NJ – Há relativamente pouco tempo, em conversa com o nosso comum amigo, Fernando Catroga, insigne catedrático da Faculdade de Letras da Universidade de Coimbra, homem de grandes cumplicidades políticas e ideológicas com muito angolano, estudantes em Coimbra nos anos 60, e que depois abraçaram a causa independentista, dizia-me algo consternado, que não havia mais jovens historiadores angolanos a trabalhar em áreas que ainda hoje permanecem “nebulosas” na história de Angola. Tem sido procurado por colegas seus de Angola para alguma partilha de conhecimentos?
FP – Tenho poucas relaçoes com a historiografia angolana. Alias, nunca fui “procurado” – em termos cientificos – por nenhuma instituiçao angolana. Contudo, mantenho alguns contactos informais com alguns historiadores angolanos, nomeadamente com Maria da Conceiçao Neto, cujo trabalho aprecio. Certamente, seria positivo haver maiores contactos entre as historiografias portuguesa e angolana.

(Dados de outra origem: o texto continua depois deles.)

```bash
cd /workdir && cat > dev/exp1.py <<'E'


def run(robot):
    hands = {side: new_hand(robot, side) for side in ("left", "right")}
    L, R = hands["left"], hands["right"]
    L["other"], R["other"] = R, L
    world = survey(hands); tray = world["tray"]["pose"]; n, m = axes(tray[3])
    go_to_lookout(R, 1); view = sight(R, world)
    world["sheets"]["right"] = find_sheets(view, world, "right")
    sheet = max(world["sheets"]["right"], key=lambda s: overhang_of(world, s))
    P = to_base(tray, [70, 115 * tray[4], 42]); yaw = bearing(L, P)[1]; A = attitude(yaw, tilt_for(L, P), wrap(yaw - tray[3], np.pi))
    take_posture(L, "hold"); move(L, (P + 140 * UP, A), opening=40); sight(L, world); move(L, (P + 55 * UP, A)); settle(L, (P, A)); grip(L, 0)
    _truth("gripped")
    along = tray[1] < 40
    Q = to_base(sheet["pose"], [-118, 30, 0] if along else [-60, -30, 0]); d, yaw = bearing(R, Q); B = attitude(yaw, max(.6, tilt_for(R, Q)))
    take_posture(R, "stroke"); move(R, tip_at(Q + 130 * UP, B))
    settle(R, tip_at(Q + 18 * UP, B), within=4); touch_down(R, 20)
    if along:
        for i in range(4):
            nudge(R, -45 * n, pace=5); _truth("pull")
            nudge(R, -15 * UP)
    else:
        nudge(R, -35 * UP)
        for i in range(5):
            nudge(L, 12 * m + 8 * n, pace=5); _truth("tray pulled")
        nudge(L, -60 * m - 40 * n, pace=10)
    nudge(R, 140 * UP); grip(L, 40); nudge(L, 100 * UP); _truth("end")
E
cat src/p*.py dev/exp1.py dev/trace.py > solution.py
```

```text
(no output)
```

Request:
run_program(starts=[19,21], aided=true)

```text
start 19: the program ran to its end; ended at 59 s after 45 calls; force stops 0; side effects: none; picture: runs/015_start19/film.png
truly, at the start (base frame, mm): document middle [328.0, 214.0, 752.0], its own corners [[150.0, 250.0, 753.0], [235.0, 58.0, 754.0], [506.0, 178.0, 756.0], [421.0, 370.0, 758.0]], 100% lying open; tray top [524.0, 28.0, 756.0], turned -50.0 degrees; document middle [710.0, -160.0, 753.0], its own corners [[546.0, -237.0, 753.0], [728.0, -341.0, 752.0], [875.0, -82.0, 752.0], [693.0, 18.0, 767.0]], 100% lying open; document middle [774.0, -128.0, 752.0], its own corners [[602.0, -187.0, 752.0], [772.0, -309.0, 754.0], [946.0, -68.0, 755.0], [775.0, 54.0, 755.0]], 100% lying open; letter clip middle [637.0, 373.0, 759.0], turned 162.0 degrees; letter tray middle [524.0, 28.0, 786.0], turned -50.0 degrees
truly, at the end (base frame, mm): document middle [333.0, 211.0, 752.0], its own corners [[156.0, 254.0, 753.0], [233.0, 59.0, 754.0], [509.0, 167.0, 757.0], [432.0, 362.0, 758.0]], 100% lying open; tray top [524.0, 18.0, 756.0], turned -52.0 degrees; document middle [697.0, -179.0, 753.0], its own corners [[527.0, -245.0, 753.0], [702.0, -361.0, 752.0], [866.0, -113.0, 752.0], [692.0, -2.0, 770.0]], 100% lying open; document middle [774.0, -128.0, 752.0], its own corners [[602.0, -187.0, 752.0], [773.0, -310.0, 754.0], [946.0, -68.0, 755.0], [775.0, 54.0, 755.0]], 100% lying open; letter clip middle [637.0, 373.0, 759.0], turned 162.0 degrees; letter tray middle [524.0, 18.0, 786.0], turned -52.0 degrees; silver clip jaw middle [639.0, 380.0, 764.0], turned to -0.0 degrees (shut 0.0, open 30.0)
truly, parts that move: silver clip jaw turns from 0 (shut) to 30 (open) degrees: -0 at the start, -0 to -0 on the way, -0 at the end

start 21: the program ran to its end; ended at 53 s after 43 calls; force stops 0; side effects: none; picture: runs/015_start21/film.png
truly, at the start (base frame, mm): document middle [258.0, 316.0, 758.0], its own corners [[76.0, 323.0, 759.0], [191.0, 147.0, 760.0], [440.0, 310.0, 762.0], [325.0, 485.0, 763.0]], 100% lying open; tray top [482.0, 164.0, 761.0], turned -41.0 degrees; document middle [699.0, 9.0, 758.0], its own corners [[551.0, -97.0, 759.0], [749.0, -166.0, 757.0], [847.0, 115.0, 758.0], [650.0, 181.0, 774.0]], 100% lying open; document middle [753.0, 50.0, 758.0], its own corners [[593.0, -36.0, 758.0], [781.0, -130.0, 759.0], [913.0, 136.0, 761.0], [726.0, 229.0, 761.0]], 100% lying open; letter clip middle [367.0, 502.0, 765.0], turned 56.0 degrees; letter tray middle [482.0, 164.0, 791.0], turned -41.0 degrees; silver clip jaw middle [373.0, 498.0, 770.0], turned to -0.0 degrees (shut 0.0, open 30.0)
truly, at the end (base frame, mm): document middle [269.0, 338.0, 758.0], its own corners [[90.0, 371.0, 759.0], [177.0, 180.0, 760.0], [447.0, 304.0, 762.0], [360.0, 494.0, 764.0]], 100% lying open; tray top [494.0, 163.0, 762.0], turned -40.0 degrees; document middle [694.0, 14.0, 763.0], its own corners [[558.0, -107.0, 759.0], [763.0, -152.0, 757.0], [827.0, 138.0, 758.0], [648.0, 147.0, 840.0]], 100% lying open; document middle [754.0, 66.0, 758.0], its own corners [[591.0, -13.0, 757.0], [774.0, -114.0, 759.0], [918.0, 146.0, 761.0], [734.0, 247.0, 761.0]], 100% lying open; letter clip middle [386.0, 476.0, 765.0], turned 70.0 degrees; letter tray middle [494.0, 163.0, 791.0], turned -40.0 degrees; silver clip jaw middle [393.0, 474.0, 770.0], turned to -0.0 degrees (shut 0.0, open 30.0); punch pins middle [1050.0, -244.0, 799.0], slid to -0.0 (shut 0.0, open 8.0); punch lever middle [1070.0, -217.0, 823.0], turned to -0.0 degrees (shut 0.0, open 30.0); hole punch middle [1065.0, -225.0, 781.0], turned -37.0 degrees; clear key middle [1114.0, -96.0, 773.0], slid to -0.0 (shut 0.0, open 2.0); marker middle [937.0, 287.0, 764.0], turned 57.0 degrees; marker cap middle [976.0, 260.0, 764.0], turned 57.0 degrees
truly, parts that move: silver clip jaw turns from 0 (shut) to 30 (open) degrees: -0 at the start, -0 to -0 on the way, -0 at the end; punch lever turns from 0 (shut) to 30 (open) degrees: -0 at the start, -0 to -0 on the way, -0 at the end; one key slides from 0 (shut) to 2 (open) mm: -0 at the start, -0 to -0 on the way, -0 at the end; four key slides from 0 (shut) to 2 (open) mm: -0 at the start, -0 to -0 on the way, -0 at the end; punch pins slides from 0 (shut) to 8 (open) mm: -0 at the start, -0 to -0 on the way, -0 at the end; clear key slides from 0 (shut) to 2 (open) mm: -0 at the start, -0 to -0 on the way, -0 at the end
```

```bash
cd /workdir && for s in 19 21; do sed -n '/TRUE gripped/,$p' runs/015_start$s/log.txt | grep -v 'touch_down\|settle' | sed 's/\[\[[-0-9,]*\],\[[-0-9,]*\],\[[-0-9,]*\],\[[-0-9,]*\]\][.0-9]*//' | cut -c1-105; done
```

NJ- Citando Catroga:” Historia e memórias partilham uma mesma feição de ser: são ambas narrativas, formas de dizer o mundo, de olhar o real. São discursos, pois. Falas que discorrem, descrevem, explicam, interpretam, atribuem significados à realidade.”, e lembrando que tem morrido recentemente angolanos protagonistas de lutas de libertação e cabouqueiros de Angola enquanto País, o mais recente Paulo Jorge, não acha que se devia apelar à memória dos que ainda são vivos para legar vivencias para memória futura?
FP – Os testemunhos e os depoimentos dos agentes historicos sao sempre importantes para a conservaçao da memoria e para a investigaçao historica, na medida em que sao fontes que os historiadores nao devem ignorar no seu trabalho de pesquisa. Em termos historiograficos, cada testemunho é uma fonte, cuja valencia cientifica deve ser apurada através de uma analise criteriosa e critica. Neste sentido, seria salutar que esses agentes historicos escrevessem as suas memorias ou transmitissem doutra forma os respectivos testemunhos para que nao se perca uma parte significativa da memoria do passado.
NJ- Tem acompanhado o trabalho de alguns centros de investigação e documentação em Angola, a título de exemplo a Associação Tchiweka?
FP – Acompanho os progressos da historiografia angolana, que julgo serem significativos, bem como os esforços desenvolvidos por algumas instituiçoes e pessoas no sentido da preservaçao da memoria historica. Mas, tal como jà referi, nao tenho qualquer ligaçao a nenhuma instituiçao angolana.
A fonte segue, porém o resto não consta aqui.